10 100 1000 10000 100000 1000000
one 0.024m 0.036m 0.047m 0.207m 2.117m 25.363m
two 0.028m 0.030m 0.043m 0.179m 2.081m 25.337m
t33 0.044m 0.041m 0.053m 0.151m 1.757m 22.695m
f44 0.064m 0.075m 0.241m 1.864m 19.489m 198.488m
f55 0.055m 0.182m 5.275m 421.886m
six 0.043m 0.057m 0.297m 13.987m
s77 0.056m 0.061m 0.154m 1.201m 12.749m 134.774m
The number of characters is built by repeating a character.

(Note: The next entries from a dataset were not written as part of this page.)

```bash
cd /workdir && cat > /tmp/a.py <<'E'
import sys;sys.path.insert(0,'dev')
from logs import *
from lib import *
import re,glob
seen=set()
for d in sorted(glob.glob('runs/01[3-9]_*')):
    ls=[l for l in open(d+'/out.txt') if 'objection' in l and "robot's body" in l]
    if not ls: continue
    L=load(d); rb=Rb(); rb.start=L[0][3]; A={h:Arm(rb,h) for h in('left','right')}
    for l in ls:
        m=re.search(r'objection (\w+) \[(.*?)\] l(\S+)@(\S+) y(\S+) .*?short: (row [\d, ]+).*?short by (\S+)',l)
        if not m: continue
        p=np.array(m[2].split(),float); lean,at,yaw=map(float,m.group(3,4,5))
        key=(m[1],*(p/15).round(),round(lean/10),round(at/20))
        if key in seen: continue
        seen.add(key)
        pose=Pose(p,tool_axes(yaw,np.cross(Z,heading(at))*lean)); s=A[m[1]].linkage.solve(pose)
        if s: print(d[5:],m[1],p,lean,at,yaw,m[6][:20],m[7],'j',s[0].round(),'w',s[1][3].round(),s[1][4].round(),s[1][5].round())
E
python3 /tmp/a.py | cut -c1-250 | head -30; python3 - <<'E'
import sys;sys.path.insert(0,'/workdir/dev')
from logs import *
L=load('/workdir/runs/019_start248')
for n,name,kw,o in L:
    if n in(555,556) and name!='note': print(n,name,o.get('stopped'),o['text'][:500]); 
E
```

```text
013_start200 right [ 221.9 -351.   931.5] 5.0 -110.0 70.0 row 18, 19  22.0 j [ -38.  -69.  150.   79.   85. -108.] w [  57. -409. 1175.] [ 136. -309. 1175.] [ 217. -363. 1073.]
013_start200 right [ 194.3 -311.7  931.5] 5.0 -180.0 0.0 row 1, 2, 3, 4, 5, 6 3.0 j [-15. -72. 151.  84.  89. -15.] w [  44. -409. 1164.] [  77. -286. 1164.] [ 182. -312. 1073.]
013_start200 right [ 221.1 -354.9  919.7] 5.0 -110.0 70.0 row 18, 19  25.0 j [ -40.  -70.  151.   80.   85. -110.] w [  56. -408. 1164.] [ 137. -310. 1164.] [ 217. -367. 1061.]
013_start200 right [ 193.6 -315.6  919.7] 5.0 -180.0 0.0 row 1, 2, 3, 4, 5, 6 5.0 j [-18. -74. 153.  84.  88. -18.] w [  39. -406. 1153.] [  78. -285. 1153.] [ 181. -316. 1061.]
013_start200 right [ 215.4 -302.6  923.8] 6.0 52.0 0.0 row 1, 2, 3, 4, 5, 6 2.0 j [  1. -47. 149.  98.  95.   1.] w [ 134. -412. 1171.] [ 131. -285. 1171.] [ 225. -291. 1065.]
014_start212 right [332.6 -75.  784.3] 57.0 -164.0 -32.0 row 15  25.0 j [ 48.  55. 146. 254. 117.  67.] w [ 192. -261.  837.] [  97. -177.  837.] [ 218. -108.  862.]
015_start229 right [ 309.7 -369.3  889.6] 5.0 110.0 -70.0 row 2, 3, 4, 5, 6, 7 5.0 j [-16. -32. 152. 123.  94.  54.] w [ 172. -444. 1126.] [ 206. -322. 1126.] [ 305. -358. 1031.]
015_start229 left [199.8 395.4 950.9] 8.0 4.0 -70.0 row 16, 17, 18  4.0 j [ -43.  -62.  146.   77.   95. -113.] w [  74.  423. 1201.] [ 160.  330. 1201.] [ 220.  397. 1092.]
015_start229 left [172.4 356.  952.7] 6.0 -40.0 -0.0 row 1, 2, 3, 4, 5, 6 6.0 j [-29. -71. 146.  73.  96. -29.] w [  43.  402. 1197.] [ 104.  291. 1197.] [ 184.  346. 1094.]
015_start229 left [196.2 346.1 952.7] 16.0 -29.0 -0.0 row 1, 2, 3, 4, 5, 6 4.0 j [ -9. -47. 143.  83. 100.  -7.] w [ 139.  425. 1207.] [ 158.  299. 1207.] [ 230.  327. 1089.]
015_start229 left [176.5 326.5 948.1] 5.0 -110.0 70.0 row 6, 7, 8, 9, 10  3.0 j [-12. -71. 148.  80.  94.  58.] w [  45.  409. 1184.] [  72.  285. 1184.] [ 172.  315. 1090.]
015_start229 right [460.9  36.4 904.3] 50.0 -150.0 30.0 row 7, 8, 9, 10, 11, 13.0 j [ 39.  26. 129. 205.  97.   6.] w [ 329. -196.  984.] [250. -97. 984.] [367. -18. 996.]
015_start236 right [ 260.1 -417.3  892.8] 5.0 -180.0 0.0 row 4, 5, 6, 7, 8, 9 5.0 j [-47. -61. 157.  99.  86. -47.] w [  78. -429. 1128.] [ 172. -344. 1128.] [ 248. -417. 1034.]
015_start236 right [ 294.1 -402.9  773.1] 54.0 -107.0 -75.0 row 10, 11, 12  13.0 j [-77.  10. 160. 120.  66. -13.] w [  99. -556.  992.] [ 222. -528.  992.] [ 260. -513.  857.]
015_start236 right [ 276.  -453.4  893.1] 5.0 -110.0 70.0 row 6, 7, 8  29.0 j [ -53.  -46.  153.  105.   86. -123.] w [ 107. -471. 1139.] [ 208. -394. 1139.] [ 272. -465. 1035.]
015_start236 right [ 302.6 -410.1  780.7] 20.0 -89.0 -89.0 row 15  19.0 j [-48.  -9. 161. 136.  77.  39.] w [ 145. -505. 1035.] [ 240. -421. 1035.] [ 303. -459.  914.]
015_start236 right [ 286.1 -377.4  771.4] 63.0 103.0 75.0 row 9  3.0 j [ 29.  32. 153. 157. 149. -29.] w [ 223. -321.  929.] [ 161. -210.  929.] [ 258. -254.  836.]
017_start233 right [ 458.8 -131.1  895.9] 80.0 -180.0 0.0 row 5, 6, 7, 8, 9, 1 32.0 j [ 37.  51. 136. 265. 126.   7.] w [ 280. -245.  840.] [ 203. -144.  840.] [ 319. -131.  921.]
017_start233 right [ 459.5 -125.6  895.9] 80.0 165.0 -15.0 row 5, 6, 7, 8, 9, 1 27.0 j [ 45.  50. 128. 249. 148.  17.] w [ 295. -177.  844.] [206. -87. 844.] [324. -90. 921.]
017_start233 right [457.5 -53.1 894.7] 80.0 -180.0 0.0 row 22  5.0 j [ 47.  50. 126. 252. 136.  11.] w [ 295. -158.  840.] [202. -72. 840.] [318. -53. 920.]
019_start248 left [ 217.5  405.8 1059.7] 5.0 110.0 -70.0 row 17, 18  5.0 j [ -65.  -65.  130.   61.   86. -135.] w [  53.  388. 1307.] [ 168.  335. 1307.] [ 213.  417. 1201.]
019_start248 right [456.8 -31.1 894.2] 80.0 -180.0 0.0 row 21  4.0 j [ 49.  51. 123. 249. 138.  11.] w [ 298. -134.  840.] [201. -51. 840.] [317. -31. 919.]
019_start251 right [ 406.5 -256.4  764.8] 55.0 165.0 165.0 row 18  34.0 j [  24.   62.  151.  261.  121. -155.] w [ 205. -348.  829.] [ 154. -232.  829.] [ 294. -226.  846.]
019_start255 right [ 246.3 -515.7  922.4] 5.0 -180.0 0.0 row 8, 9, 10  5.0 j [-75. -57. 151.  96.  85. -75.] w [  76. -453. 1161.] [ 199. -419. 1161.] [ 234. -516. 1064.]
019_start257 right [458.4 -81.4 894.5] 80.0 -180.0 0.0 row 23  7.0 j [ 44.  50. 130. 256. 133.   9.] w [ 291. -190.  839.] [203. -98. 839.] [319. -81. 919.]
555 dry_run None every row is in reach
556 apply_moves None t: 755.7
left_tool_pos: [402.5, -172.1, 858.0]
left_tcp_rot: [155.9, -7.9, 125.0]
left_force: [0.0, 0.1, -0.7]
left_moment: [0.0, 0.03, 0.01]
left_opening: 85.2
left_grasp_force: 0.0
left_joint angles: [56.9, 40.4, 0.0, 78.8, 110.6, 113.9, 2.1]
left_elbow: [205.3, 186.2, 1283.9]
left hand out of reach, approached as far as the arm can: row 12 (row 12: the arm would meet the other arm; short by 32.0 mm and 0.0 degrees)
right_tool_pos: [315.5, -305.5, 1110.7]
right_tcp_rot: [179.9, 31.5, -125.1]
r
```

The string to be tested is built with something similar to:
a="$1$(repeat "$2" 10**$k)$3"
The script is called as:
$ ./script start a ending
The function f55
becomes very slow if the size of the string processed gets longer than (around) 1000 characters. The same happens to function six
for strings longer than (around) 10000 (10k) characters.
Function two
is the faster for short strings and t33
(regex) is the best for longer strings.
Functions t33 to s77 change running times if run as:
$ LANG=C ./script
All become faster.
It is interesting to note that functions f44
and s77
will report the error *output false) if the string tested is an invalid utf-8 string, like:
$'\x80abcde'
Exactly as grep (the base command for regex) does (in a utf-8 locale):
$ echo $'\x80abcde' | grep '^.*$' # no output
$ (LANG=C; echo $'\x80abcde' | grep '^.*$')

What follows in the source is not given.